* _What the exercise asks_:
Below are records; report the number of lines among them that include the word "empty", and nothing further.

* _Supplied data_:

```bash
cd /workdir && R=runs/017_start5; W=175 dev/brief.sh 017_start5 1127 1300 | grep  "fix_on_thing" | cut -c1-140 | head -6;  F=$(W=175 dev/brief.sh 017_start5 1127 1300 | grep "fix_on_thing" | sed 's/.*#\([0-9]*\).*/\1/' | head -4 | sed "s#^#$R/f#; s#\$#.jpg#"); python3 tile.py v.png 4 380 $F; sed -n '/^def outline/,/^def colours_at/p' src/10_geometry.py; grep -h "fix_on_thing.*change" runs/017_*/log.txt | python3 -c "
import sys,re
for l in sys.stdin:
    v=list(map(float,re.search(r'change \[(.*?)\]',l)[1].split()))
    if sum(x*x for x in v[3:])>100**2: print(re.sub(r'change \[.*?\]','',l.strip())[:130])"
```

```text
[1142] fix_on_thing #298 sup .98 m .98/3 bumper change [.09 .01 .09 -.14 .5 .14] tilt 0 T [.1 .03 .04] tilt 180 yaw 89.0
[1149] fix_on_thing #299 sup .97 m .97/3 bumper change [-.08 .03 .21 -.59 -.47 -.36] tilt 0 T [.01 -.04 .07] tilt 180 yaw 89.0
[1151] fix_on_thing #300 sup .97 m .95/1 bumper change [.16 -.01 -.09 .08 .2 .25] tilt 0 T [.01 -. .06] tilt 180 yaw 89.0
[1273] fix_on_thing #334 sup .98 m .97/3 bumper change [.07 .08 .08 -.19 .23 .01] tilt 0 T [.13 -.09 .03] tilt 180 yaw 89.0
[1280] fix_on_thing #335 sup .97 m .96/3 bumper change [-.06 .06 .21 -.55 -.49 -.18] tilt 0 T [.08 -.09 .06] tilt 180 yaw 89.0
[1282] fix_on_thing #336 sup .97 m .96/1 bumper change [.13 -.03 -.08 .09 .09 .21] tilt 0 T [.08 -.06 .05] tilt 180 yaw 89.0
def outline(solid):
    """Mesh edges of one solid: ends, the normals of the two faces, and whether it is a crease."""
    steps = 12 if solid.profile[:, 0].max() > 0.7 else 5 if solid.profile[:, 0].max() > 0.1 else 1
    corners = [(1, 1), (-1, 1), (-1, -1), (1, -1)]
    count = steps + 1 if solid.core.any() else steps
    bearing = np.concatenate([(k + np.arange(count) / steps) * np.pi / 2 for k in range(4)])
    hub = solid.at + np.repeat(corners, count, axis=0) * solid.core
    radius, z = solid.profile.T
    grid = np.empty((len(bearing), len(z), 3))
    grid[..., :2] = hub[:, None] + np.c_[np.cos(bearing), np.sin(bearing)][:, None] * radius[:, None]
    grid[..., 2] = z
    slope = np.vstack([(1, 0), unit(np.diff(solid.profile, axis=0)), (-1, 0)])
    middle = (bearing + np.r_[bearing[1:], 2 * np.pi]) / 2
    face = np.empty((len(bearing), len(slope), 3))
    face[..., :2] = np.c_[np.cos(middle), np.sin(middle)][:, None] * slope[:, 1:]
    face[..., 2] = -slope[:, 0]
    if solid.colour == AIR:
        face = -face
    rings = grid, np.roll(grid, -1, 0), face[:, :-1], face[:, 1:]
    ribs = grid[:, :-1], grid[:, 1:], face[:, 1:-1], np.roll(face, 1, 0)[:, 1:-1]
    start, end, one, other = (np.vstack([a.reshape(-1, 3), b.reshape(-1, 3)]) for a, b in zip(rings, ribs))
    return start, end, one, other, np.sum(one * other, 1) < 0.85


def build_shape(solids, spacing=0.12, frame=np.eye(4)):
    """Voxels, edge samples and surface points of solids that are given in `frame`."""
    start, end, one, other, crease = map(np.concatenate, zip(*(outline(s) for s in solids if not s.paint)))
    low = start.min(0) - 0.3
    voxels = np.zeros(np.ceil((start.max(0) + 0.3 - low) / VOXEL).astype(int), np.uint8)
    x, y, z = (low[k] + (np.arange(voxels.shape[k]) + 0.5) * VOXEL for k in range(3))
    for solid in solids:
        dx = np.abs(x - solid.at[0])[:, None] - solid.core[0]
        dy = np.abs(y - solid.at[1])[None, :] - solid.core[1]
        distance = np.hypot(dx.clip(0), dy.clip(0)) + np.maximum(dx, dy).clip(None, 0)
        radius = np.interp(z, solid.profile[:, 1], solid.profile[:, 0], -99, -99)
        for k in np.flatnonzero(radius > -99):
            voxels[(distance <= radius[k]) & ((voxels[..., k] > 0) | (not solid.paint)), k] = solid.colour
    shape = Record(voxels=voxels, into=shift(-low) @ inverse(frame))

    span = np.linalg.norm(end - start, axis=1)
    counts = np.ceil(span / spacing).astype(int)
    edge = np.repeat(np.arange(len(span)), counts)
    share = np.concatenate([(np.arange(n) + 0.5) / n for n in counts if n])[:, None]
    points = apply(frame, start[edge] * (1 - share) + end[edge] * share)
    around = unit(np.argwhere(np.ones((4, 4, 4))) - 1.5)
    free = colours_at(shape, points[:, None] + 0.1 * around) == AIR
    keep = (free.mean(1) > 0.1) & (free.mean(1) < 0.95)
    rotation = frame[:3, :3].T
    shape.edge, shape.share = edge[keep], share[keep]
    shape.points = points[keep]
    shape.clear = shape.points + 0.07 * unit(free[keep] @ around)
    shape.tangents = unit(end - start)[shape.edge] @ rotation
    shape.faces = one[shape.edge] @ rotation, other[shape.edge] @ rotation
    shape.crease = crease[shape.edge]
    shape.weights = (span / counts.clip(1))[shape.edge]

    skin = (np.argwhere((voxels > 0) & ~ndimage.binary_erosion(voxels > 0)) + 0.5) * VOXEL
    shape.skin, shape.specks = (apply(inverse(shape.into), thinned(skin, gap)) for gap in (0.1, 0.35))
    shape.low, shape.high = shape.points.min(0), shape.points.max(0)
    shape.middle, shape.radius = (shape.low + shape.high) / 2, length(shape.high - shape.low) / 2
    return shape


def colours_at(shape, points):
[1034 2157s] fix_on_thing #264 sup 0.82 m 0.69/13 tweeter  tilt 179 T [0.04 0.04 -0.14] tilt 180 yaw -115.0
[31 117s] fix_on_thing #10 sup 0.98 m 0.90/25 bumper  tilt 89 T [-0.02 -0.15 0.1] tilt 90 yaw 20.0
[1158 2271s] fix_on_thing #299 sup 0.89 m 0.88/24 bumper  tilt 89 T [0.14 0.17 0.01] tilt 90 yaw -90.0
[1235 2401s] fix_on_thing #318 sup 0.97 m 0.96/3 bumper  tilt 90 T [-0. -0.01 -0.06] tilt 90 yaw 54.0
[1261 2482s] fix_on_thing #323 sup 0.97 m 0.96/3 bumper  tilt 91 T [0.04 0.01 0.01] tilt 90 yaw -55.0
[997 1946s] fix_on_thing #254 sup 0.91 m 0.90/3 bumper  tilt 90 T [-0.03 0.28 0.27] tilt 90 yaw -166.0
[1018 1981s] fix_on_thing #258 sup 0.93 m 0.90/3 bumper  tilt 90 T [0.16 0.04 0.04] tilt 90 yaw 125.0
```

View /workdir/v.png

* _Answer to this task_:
2